Interesting – the three most basic classes of discourse:
Locutionary describes the literal words you say
Illocutionary describes the effect you intended those words to have
Perlocutionary describes the actual effect they had
Anything you say has multiple meaningfulnesses. Not meanings, although it has multiples of those too. MEANINGFULNESSES. Which is why it is possible to discover with some upset that a throw-away comment you once made has been resounding in another’s head for years.
I write poems for me. They are a record of one meaningfulness, or feeling, or importance in my mind – so is it even illocution if the intended effect is meant only for me? In this case, the illocutionary act may not be the transfer of an intended inference, but hope of provoking praise – or is that a more secondary, perlocutionary effect? Do I not even want you to grasp exactly what I mean, despite putting words on a page on the internet?
Whether I want it or not, what someone else infers is something entirely apart; an individual’s own private meaningfulness, or lack of. We all know words have huge power, but we rarely stop to consider the worlds that spin apart every time a sentence is uttered.

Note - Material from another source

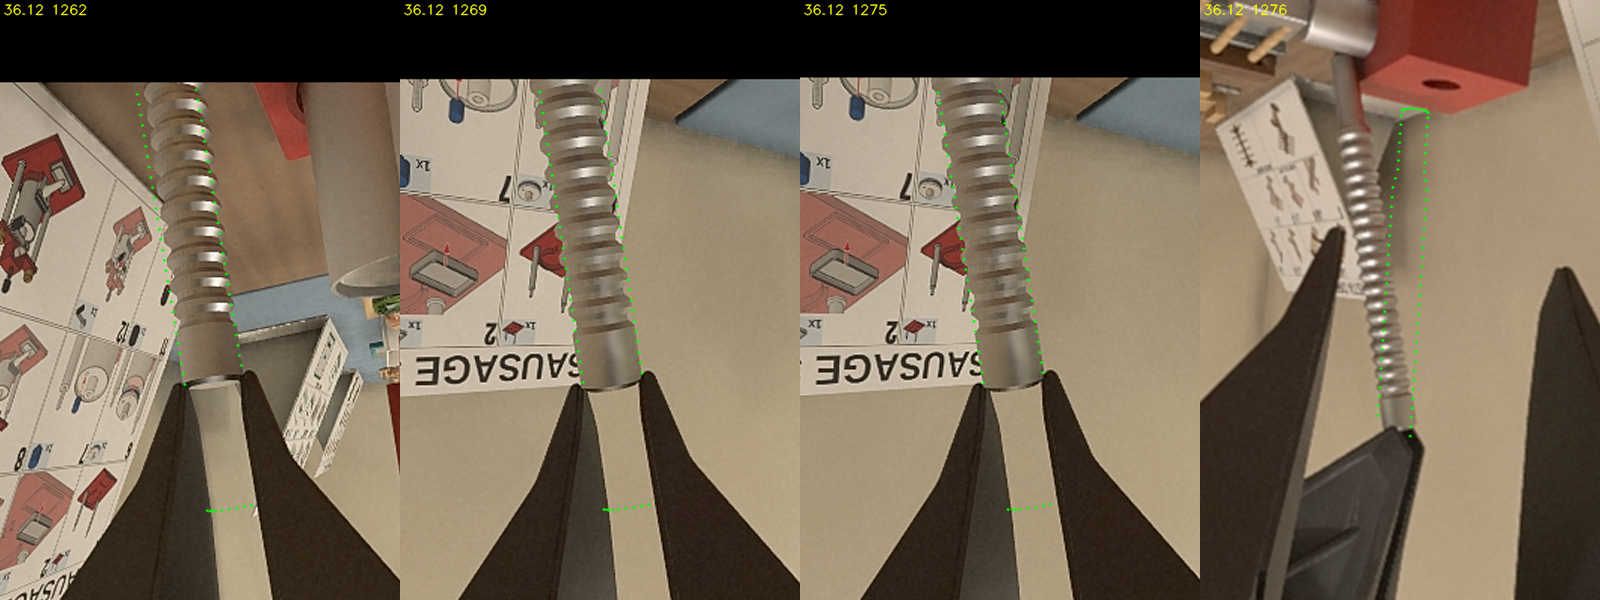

Linguistics gets so complicated when it crosses into psychology and philosophy, as of course it must as the most involuntarily human of human constructs. It is MIRACULOUS that children are born with the pre-programmed ability to learn a communication system that we made up. We invented this. We designated meaning to these sounds our mouths can make. I want to say it’s like being born with the ability to master calculus, but of course we ARE – it’s just that language is the biggest (although largely subconscious) focus of any pursuit in anyone’s life. We give it the utmost importance without even thinking about it, and in result we are distinct from animal and machine.